Hi Lars,
the most important advantage of a IPS panel over a TN panel is in my opinion that the colors and contrast will not alter with different viewing angles. Depending on the space of your desk and the size of the screen this could be a great benefit. I don't want to miss it. The downside is there can be some sparkling effects and the slower response time of the panel. It doesn't bothering me at no time, especially in terms of image editing.
Have a look here:
http://www.prad.de/en/monitore/review/2012/review-eizo-ev2436wfs-bk-part7.html#Viewing
Yes, professional displays (like the Eizo ColorGraphics or NEC MultiSync PA Series) have a better stability of the colors/gamut over time. The advertising this something similar like "Backlight Ageing Correction". Nevertheless, you will have to recalibrate these displays from time to time as well, but the difference shouldn't be so much. I don't know whats about the FlexScan Series, but I guess it should be much better than your old 19 inch DELL display.
Color calibration/profiling and color management are quite complex topics. I'm not an expert on it, but I gained some knowledge over time. I think it would be to much to explain everything here, I will try to keep it simple:
First, there's a difference between calibration and profiling. Usually you will do it as one task, but for real there are two steps.
1. Calibration brings your monitor to certain specs, like gamma, brightness level, white point etc. If your monitor is not hardware calibrateable you have to do manually and a cheap bad monitor have less and unprecise controls to modify your output. Your colorimeter supports you in the process, but usually it's time consuming and inaccurate. Better monitors have more controls like 6-axis gain or even more precise tools to achieve a good calibration by hand. With hardware calibratable displays your monitor is communicating to the colorimeter directly. This process is more or less done automatically and very accurately.
2. The profiling comes after the calibration and measure the differences from standard spec to your actual output. The accurate the calibration and the color reproduction of your monitor is, the less changes has to be done in the profile. Very good monitors have a programmable LUT, that means the monitor process NEARLY everything by it self. This can be very accurate and reproduces colors or color space transformations very precisely. Otherwise, with non hardware calibrateable monitors, the graphics card of your computer is responsible for the color correction. But it is not that precise and the more correction has to be done the more information can be lost (resulting tonal breaks or right colors in one spectrum and false colors in another).

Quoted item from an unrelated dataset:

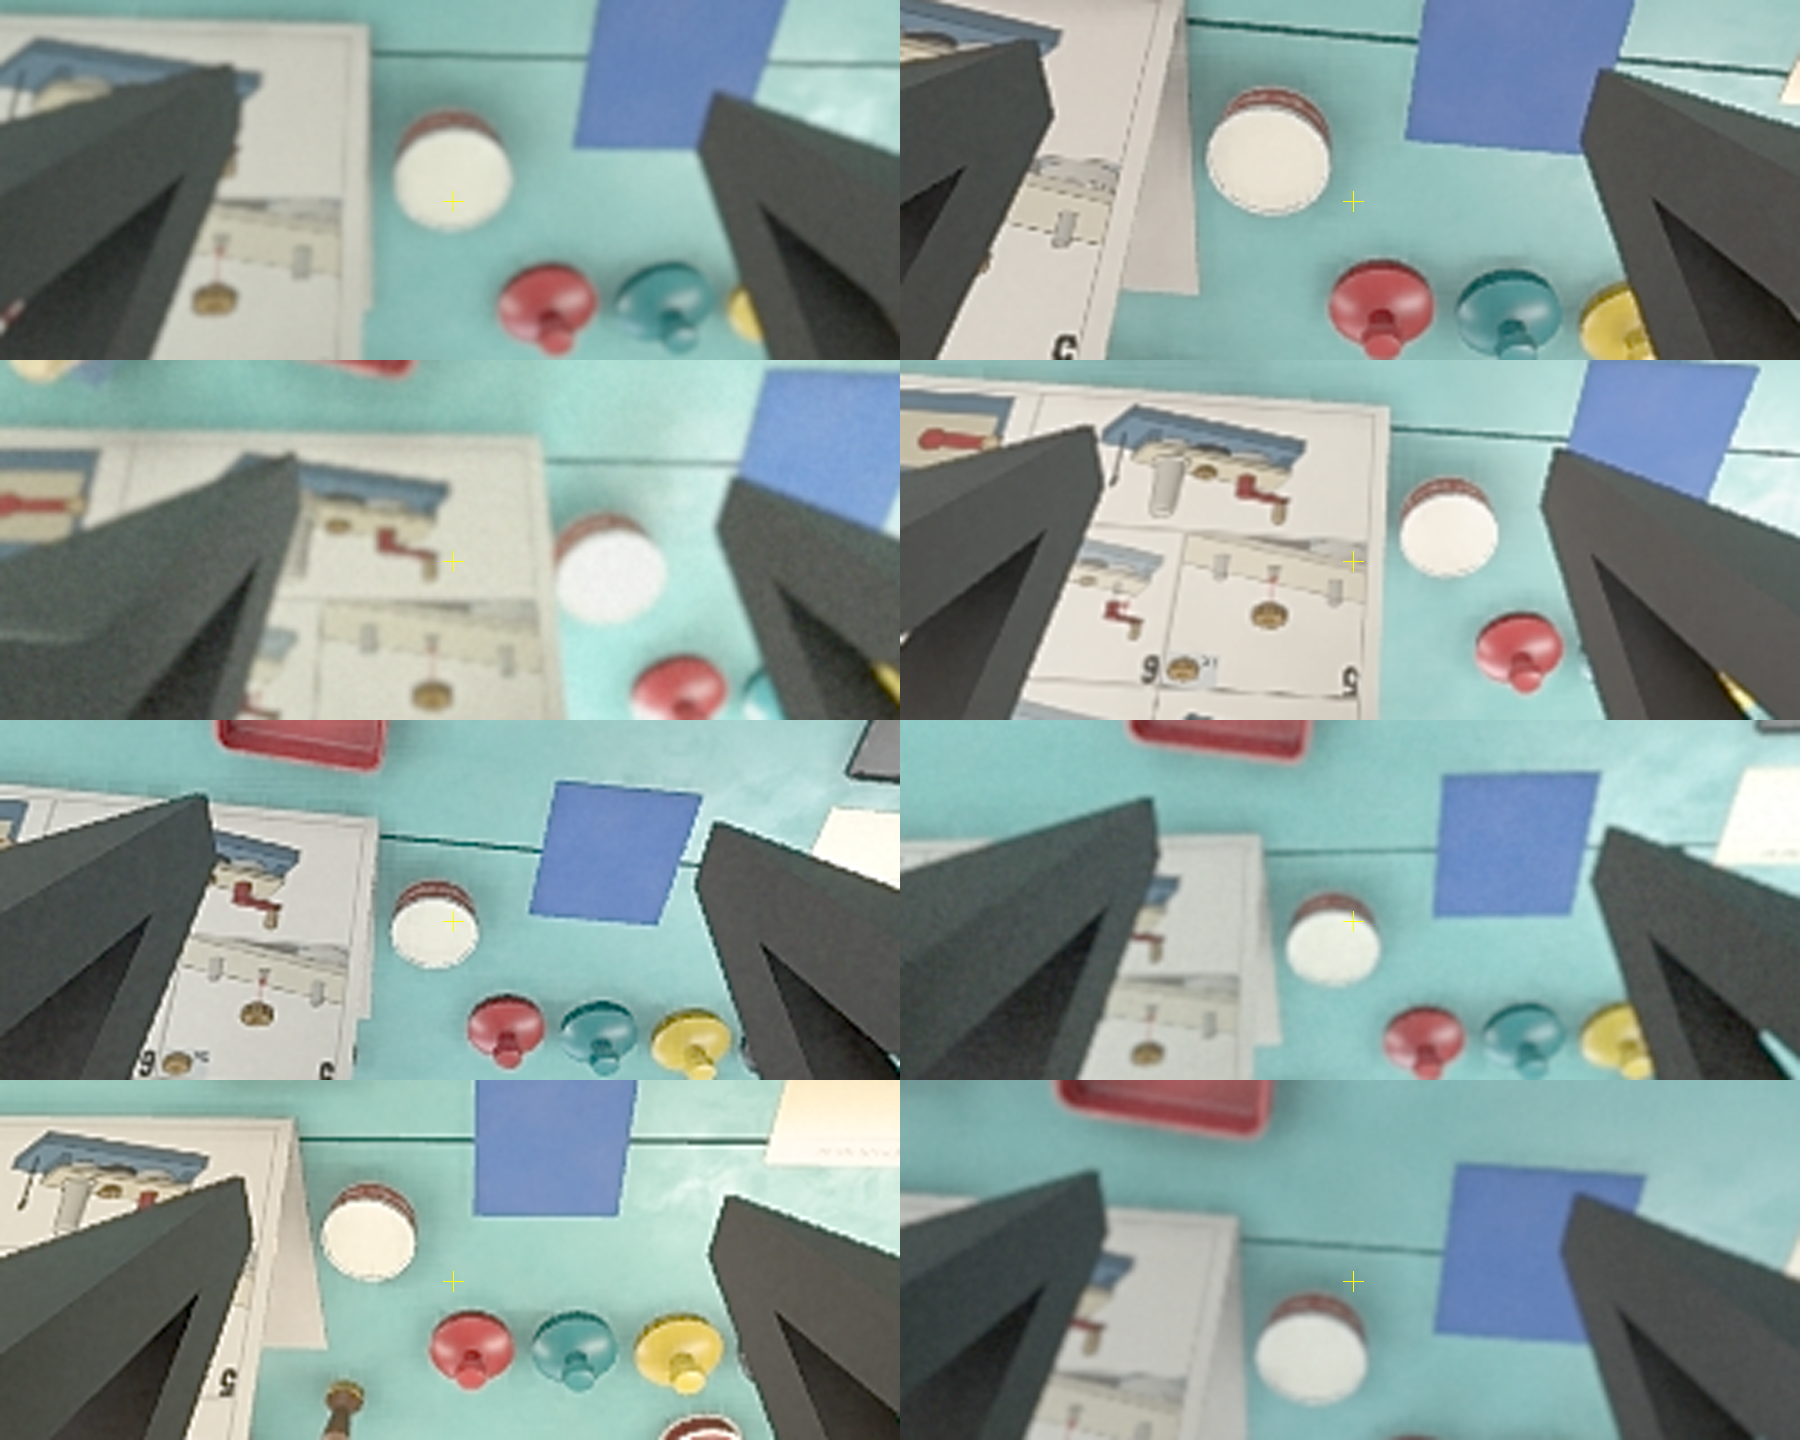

A monitor with bad color reproduction is still bad even when it software calibrated. Sure you will maybe improve some color reproduction to have some colors looking right, but you will also loose information. That means that the color shifts after profiling and corrected by the graphics card can cause tonal breaks (as explained a little earlier). Otherwise the total amount of the displayable colors can be very import. The calibration/profiling process cannot conjure up colors that are not displayable by your monitor. That's the reason why the monitor vendors advertising a color space match for sRGB or Adobe RGB etc.
A good medium range monitor has usually more representable colors and more control over gamut, brightness etc.. After calibration/profiling you will only do some small corrections, the overall color performance would benefit from it.
A hardware calibrated and professional monitor can be very precise because the monitor has his own processor for transforming the colors and you will avoid tonal breaks as much as possible. A lot of new monitors will have 10 bit (via Displayport connectors) color output, that means, that you will able to reproduce about a billion colors. But you will need a professional graphics card and software which can support 10 bit color output. Possible cards are Nvidia Quadro or ATI FireGL cards. The only software supporting 10 bit output is as far as I know Photoshop. These can be great benefits in my opinion, even gradients will be very smooth and you will not see tonal breaks so far. Of course you have shot in RAW and at least 16 bit images during post production.
When you are producing images mostly for screen output and you don't depend on a 100% color reproducible workflow, I think you don't need a very expensive monitor. Even when you are printing from time to time for personal purposes, a small amount of inaccuracy is tolerable. All the precise calibration and color space emulation is nice but I think it is more reasonable for printing or proofing, even in accurate color reproducible workflows.
So a good medium range display would do it.
I hope this will help you a little. Maybe I will find a good web reference about this topic, if you are interested?